Getting access to the planner

In the following we will assume Ubuntu Linux or a similar environment. If you use other kinds of Linux or other Unix-ish systems, you should be able to adapt the following steps to your setting. Some basic instructions for Windows are also available. If you use a different system, you will probably not be able to compile the planner.

Since October 2010, the main development of the code takes place in a Mercurial repository. Before then, the code was hosted in a Subversion repository, which is still available. However, the trunk of the Subversion repository has been frozen (set to read-only) and will no longer receive updates or bug fixes. See LegacySubversionRepository if you need to access the old repository for some reason.

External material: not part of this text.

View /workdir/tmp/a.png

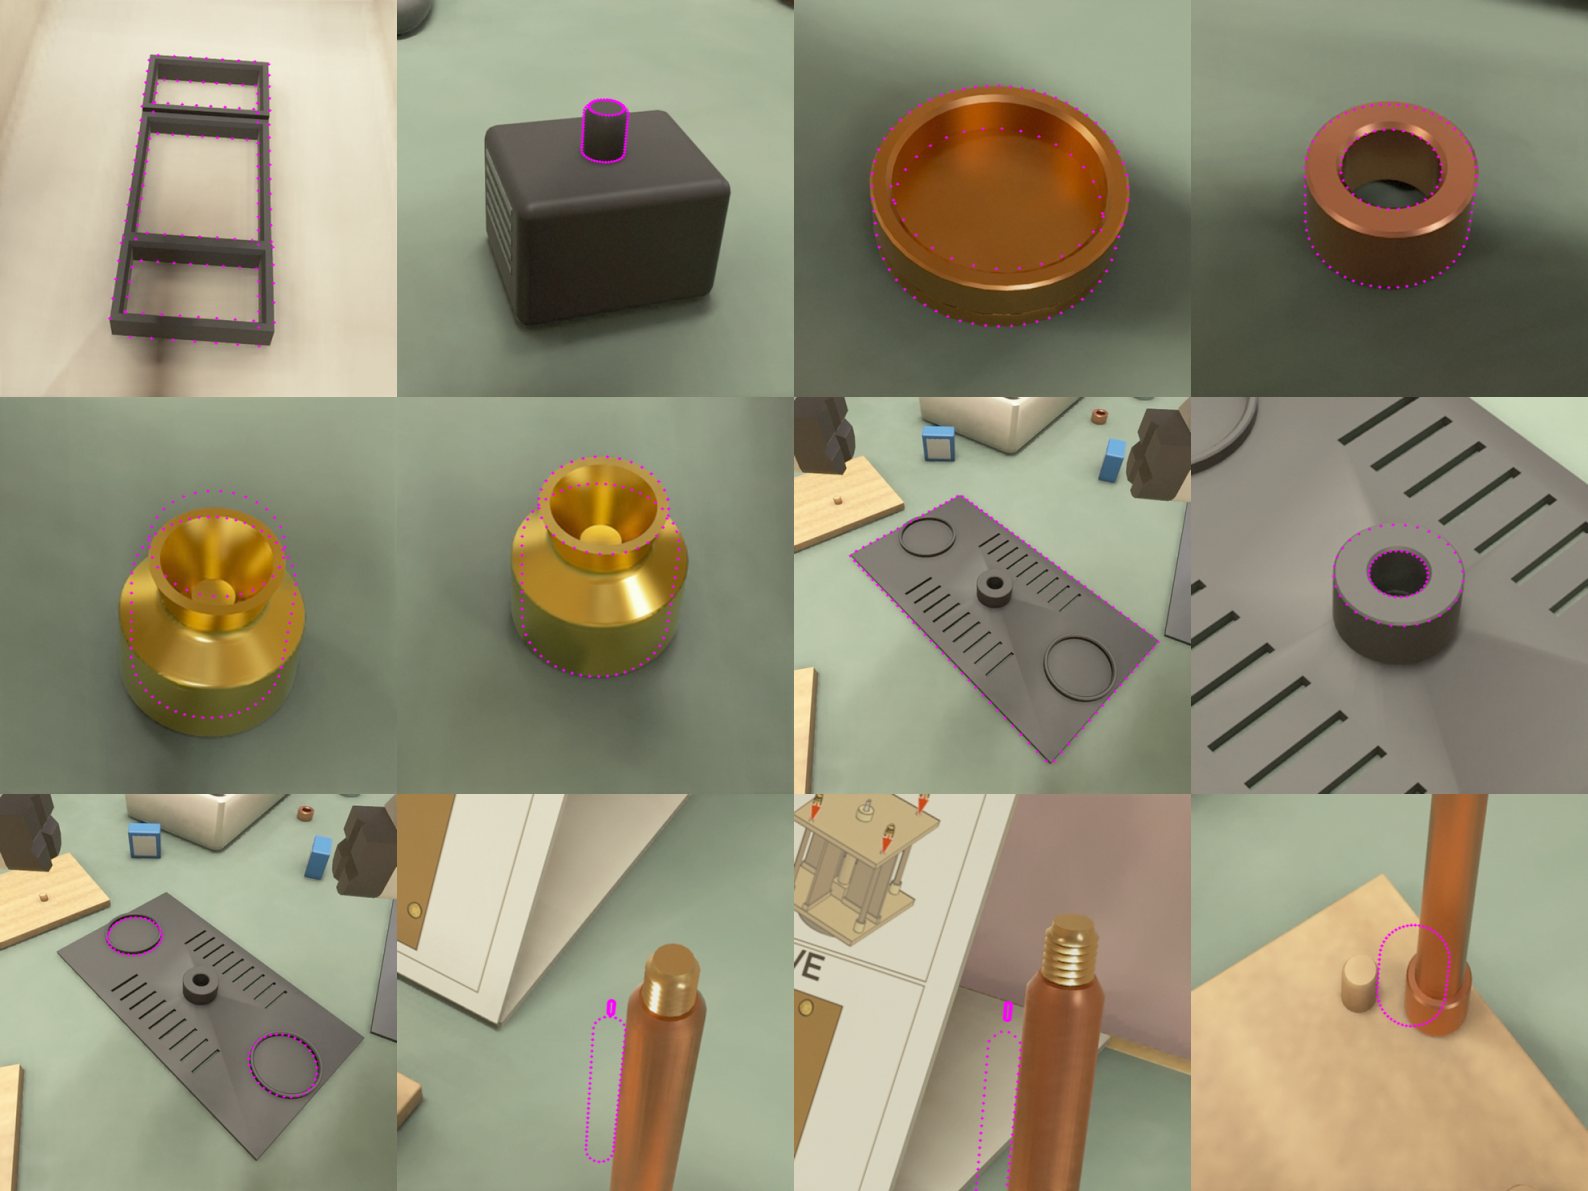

If you haven't used Mercurial before, you may want to have a look at the excellent documentation available online (also available as a printed book published by O'Reilly Media). However, you don't really have to understand Mercurial to use the planner. For those experienced with Mercurial or similar distributed version control systems, we currently use a "single-pusher" task-based workflow with a single pusher for the Fast Downward repository. If you want to contribute to Fast Downward, the recommended way is to set up a clone of the master repository (e.g. on Bitbucket) and provide a link to it in our issue tracker so that we can pull from it.

Dependencies

To obtain and build the planner, you need any version of Mercurial, a C++11 compiler, CMake and GNU make. We have successfully compiled the planner with GCC 4.8 and Clang 3.3/3.4. For planner comparisons we recommend using GCC 4.8 since the produced code runs faster than Clang 3.3's code on the IPC benchmarks we tested (we haven't yet tested the performance of Clang 3.4 and later). To run the planner, you also need Python 2.7 or Python >= 3.2. These dependencies are often satisfied by default on development machines. If not,

sudo apt-get install cmake g++ g++-multilib mercurial make python

should be sufficient.

LP Solver

Some configurations require an LP solver to work. The planner will compile fine if there is no LP installed on the system, but trying to use the features that require an LP solver will generate an error message explaining what is missing. See LPBuildInstructions for instructions on how to set up an LP solver and tell Fast Downward about it.

Validator VAL

You can validate the found plans by passing --validate to the planner. This invokes VAL (https://github.com/KCL-Planning/VAL). Here are the steps for setting up VAL for the planner:

   1 sudo apt-get install g++ make flex bison
   2 git clone https://github.com/KCL-Planning/VAL.git
   3 cd VAL
   4 make clean  # Remove old build artifacts and binaries.
   5 make
   6 # Add "validate" binary to a directory on your PATH.
   7 

Building VAL on Windows

You will need to download Flex and Bison.

Building VAL on Mac OS X

If your compiler doesn't find flex or bison, your include directories might be in a non-standard location. In this case you probably have to specify where to look for includes and libraries in VAL's Makefile (probably /Applications/Xcode.app/Contents/Developer/Toolchains/XcodeDefault.xctoolchain/usr).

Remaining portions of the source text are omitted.